Two others of my favorite authors, the 20th Century poet, essayist and fantasist C.S. Lewis, and the 19th Century Scottish novelist and fairy tale writer George Macdonald (whose works profoundly influenced both Tolkien and Lewis), wrote of delight as being fundamental to our lives. Delight is the opposite of possessiveness. When we desire to possess something, any happiness it might bring us is fleeting and always tinged with jealousy and fear that we might lose it, or unhappiness if it belongs to somebody else. By contrast, delight is in the thing itself. I can delight, without any thought of possession, in the sunrise or sunset or the white blanket that covers the top third of Mount Abe as it towers majestically over the Bristol Gap.
As such, delight is not merely a feeling, but a decision: a virtue we need to practice.

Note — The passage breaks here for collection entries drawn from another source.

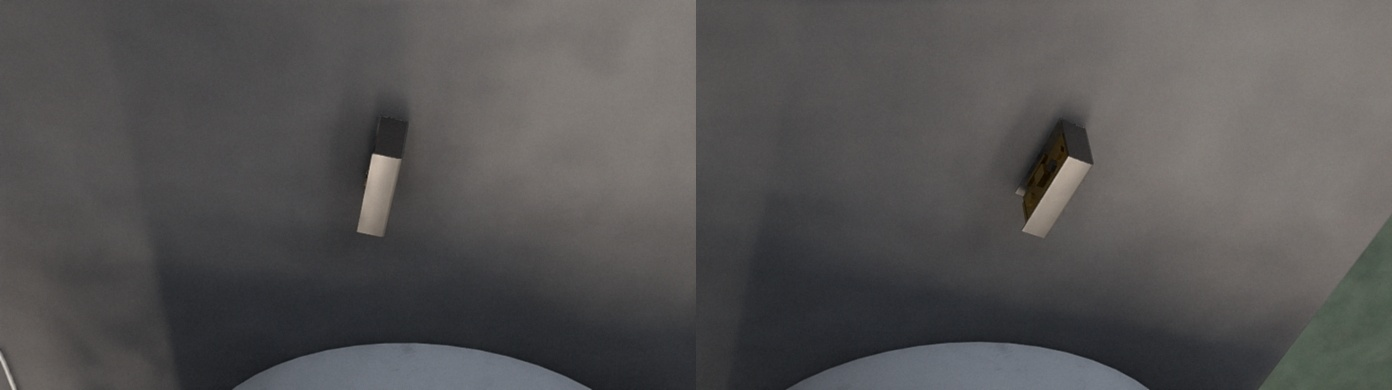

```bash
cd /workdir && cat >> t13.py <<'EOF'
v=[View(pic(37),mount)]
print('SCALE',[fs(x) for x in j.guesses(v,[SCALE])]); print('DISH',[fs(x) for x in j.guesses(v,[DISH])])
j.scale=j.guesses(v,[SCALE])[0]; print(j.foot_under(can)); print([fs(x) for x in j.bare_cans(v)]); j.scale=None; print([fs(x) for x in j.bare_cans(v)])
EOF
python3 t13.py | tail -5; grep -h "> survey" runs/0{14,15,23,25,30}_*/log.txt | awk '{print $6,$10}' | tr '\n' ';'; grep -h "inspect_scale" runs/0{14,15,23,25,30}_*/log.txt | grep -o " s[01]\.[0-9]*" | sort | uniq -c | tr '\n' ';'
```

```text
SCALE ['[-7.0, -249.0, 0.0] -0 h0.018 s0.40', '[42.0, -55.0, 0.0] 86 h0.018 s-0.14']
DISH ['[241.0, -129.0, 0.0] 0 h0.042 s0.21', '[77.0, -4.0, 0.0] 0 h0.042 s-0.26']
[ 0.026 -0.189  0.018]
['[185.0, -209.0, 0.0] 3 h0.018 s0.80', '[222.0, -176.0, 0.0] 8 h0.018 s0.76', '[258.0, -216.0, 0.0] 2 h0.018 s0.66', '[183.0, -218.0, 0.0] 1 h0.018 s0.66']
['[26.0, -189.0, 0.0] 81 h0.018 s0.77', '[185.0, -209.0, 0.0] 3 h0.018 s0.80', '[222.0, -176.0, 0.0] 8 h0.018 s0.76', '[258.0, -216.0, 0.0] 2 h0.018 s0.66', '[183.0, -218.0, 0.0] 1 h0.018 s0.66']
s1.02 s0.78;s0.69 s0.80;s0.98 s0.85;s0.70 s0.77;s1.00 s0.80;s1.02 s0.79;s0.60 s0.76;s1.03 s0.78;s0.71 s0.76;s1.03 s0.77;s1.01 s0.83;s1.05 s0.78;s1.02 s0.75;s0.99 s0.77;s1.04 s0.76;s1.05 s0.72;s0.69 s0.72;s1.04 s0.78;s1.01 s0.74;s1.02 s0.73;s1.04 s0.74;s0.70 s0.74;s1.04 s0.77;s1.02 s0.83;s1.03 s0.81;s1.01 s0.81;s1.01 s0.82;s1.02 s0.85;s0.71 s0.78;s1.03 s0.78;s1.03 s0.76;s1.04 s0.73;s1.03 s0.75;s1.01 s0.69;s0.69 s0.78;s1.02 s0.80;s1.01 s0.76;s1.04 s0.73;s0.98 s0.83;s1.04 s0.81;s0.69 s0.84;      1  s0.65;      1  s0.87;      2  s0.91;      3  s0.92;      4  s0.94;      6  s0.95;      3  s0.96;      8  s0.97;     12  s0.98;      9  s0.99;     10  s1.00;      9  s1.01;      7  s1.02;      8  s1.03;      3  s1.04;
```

Peter Kreeft, one of my favorite philosophers and a scholar of the writings of Lewis and Tolkien once described love as a fountain flowing and lust as a toilet bowl flushing. The former keeps pouring forth freshness into the world. The later sucks everything down into itself. Delight is like love. As hope is to the waiting of Advent (to the promise of my next trip to Alaska or my next May morning standing in the Middlebury River), so delight is to the enjoyment of all outdoor sports, as it is to the joy of Christmas morning.
Indeed, the practice of delight rather than the lust for possession may be the best hope we have as a nation and a world for the coming year, the coming decade, the impending future.